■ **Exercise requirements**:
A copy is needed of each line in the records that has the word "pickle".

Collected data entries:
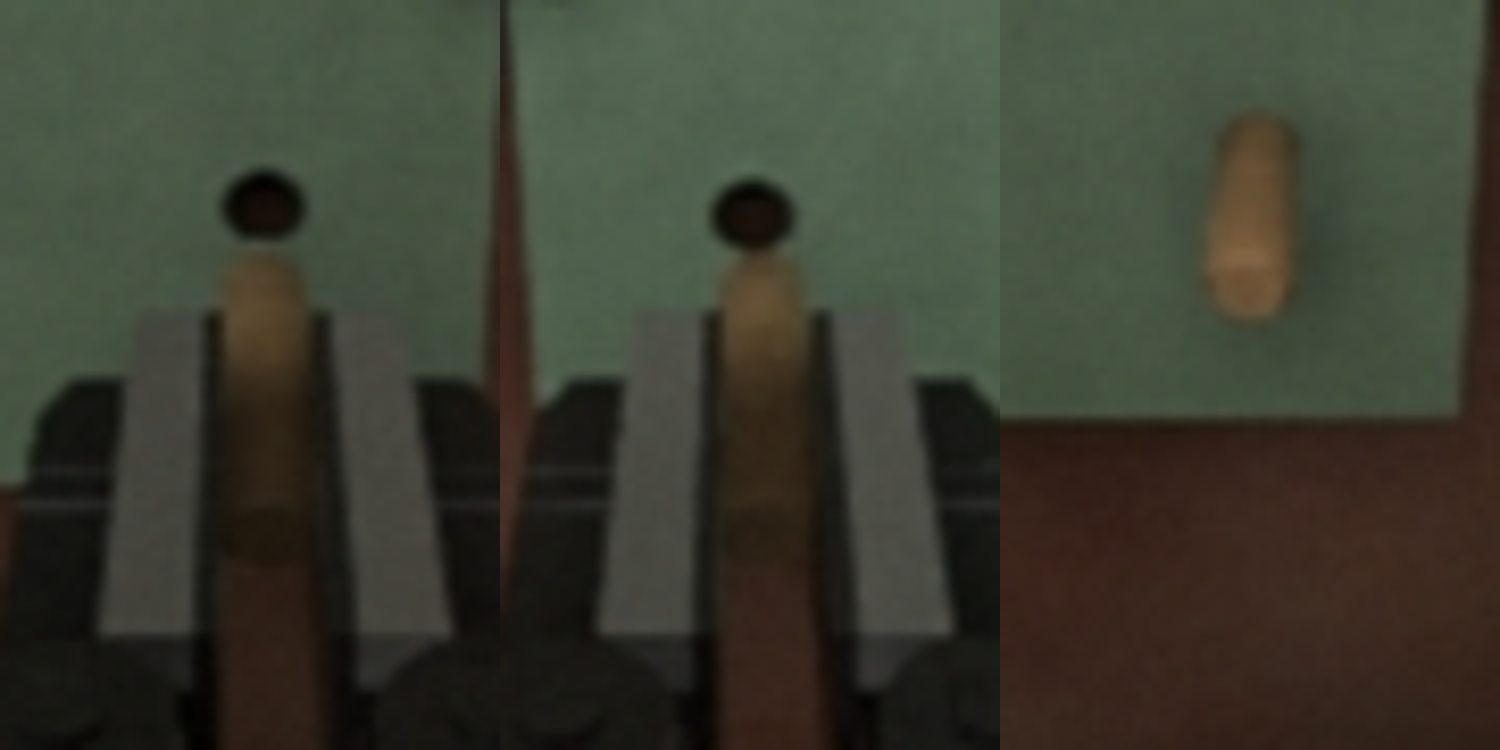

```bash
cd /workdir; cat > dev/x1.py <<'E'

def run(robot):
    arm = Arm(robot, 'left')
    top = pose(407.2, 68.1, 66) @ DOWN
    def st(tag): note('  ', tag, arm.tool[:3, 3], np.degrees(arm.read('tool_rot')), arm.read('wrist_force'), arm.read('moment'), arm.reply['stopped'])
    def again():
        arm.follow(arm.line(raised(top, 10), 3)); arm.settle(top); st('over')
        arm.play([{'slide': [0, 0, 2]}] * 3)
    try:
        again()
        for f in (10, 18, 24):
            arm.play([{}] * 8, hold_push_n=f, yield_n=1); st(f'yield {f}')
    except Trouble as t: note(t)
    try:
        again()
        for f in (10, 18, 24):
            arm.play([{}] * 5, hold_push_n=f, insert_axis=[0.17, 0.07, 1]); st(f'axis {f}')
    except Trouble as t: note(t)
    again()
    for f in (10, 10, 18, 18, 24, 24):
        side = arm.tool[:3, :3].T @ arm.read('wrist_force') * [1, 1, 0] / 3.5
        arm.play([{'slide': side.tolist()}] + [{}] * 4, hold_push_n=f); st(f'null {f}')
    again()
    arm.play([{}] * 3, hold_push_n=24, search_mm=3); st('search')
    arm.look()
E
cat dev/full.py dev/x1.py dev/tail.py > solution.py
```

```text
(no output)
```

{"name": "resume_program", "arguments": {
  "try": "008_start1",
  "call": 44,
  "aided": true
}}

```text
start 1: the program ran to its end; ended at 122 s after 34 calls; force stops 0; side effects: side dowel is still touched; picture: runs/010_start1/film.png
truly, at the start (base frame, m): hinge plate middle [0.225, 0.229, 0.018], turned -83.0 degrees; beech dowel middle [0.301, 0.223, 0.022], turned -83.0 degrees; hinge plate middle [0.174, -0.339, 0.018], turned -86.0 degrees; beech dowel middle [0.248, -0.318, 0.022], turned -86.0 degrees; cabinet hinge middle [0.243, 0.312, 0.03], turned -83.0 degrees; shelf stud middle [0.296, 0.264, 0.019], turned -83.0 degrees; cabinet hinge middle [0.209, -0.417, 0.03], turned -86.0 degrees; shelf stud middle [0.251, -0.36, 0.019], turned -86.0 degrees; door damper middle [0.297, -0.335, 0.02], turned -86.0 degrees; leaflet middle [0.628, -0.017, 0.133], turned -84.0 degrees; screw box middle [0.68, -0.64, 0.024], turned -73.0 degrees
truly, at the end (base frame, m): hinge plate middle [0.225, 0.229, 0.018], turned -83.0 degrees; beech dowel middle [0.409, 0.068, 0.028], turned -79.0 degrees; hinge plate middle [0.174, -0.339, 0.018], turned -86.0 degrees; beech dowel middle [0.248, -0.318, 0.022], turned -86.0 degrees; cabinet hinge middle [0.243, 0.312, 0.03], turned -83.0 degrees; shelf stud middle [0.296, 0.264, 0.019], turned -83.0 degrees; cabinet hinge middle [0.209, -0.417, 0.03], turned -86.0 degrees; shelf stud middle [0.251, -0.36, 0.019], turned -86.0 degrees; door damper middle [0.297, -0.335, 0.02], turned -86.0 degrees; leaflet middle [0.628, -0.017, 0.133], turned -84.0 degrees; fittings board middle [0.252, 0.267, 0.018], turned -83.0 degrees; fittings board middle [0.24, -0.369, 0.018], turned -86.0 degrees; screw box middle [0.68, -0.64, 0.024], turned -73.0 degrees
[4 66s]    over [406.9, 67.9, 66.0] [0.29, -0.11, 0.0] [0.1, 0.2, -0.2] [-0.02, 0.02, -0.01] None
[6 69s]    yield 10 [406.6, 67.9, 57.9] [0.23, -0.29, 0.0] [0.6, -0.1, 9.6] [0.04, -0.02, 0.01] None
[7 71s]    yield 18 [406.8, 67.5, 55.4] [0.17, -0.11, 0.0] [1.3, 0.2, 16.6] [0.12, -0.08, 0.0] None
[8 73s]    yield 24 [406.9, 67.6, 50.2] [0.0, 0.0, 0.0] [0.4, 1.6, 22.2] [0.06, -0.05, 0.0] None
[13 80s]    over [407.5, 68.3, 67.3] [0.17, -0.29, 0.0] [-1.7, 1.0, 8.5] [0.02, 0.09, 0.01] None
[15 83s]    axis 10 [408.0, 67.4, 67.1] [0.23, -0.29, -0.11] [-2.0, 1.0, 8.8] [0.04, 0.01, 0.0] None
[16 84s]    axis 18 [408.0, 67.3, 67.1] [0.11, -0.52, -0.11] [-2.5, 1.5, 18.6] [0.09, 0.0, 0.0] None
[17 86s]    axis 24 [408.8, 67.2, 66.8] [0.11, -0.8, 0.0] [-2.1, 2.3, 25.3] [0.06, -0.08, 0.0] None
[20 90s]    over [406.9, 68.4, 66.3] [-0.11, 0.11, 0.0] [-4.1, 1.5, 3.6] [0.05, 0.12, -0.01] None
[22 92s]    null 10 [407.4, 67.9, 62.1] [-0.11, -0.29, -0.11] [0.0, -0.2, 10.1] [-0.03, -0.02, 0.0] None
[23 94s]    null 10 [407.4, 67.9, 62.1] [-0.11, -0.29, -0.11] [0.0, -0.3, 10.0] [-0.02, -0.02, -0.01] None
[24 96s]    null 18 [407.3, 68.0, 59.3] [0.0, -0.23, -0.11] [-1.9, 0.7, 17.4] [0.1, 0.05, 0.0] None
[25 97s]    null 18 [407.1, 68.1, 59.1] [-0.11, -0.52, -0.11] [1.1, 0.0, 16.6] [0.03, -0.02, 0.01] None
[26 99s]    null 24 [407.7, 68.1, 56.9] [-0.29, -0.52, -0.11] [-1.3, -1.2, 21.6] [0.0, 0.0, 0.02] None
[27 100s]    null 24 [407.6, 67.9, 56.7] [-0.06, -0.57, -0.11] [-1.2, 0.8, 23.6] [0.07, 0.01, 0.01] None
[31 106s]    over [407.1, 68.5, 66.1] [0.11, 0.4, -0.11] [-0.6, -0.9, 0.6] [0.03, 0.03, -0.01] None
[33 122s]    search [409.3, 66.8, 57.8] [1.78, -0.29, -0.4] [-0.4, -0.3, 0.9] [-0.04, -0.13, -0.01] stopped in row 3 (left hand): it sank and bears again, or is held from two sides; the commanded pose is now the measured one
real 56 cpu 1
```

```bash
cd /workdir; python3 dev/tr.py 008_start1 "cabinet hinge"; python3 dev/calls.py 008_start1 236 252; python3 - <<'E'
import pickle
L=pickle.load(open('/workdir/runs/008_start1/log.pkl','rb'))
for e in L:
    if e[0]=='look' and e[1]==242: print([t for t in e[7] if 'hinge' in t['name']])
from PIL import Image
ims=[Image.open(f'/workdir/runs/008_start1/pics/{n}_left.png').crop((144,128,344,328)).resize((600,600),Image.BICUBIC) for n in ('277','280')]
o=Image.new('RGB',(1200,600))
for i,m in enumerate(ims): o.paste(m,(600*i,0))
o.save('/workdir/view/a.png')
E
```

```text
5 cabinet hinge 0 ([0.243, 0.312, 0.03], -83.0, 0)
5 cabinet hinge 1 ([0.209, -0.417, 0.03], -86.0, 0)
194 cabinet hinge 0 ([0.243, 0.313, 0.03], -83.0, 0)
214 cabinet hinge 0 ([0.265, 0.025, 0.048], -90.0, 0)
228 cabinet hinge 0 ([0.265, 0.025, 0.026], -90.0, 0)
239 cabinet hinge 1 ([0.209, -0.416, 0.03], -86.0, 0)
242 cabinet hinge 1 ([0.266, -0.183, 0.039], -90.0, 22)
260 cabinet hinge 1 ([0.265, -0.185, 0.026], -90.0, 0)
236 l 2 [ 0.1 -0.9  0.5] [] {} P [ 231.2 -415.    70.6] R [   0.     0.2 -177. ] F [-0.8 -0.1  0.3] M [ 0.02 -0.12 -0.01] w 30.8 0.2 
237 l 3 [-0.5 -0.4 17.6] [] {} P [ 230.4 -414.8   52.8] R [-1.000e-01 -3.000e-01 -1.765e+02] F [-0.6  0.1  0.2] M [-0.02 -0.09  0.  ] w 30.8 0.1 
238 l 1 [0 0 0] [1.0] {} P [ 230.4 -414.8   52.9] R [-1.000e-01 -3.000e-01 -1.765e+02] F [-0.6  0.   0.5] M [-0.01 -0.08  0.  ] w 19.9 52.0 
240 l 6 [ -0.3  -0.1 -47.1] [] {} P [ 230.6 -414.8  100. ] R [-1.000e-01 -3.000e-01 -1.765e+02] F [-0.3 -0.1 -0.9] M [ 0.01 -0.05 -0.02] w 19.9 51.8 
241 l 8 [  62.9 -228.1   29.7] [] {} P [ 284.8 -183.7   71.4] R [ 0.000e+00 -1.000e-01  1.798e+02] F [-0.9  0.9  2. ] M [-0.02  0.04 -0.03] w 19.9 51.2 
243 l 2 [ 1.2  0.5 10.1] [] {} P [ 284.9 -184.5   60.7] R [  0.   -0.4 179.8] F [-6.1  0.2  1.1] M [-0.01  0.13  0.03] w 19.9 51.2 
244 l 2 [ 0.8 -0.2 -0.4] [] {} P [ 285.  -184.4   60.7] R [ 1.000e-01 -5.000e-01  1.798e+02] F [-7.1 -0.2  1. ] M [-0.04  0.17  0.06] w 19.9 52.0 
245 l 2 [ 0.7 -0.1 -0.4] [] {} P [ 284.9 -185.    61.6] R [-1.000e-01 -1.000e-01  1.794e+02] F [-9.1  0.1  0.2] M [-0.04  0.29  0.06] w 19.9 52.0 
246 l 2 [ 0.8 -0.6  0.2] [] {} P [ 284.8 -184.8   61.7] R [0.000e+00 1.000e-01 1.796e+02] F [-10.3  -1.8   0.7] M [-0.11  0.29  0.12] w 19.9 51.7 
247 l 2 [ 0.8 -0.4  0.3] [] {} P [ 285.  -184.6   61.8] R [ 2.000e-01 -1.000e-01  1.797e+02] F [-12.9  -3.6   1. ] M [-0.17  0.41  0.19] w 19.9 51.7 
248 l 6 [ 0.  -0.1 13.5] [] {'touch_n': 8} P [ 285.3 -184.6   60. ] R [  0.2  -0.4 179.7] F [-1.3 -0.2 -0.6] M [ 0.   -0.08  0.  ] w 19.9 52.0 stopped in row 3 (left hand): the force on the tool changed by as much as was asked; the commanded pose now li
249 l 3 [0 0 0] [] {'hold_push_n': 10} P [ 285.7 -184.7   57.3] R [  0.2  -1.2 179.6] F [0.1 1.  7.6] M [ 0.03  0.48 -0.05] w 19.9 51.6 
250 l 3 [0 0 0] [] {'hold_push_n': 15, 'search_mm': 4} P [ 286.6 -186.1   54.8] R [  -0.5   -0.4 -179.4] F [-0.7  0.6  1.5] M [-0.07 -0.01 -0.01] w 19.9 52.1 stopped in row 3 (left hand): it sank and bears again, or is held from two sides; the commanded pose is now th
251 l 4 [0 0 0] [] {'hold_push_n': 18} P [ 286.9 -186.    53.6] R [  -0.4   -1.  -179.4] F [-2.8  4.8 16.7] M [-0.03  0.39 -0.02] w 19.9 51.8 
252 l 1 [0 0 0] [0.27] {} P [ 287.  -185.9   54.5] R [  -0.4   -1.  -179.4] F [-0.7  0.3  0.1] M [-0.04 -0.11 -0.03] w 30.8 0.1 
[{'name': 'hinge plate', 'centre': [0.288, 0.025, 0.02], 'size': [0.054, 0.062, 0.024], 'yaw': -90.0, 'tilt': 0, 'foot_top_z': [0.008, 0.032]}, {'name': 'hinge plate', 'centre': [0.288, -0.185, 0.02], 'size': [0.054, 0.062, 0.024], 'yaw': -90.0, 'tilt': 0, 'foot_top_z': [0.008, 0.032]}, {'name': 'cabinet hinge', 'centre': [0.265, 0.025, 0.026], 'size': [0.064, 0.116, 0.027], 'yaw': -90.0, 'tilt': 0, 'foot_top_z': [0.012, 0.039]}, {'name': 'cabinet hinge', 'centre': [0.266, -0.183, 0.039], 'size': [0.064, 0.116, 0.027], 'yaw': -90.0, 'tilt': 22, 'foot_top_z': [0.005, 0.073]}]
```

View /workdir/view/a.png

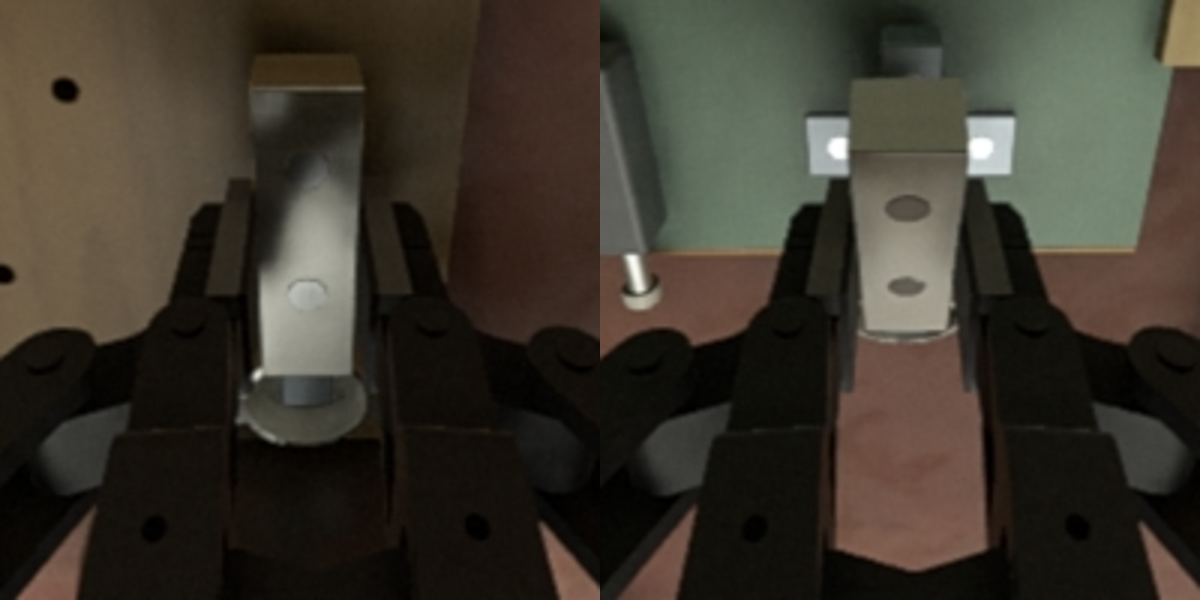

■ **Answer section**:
import pickle
L=pickle.load(open('/workdir/runs/008_start1/log.pkl','rb'))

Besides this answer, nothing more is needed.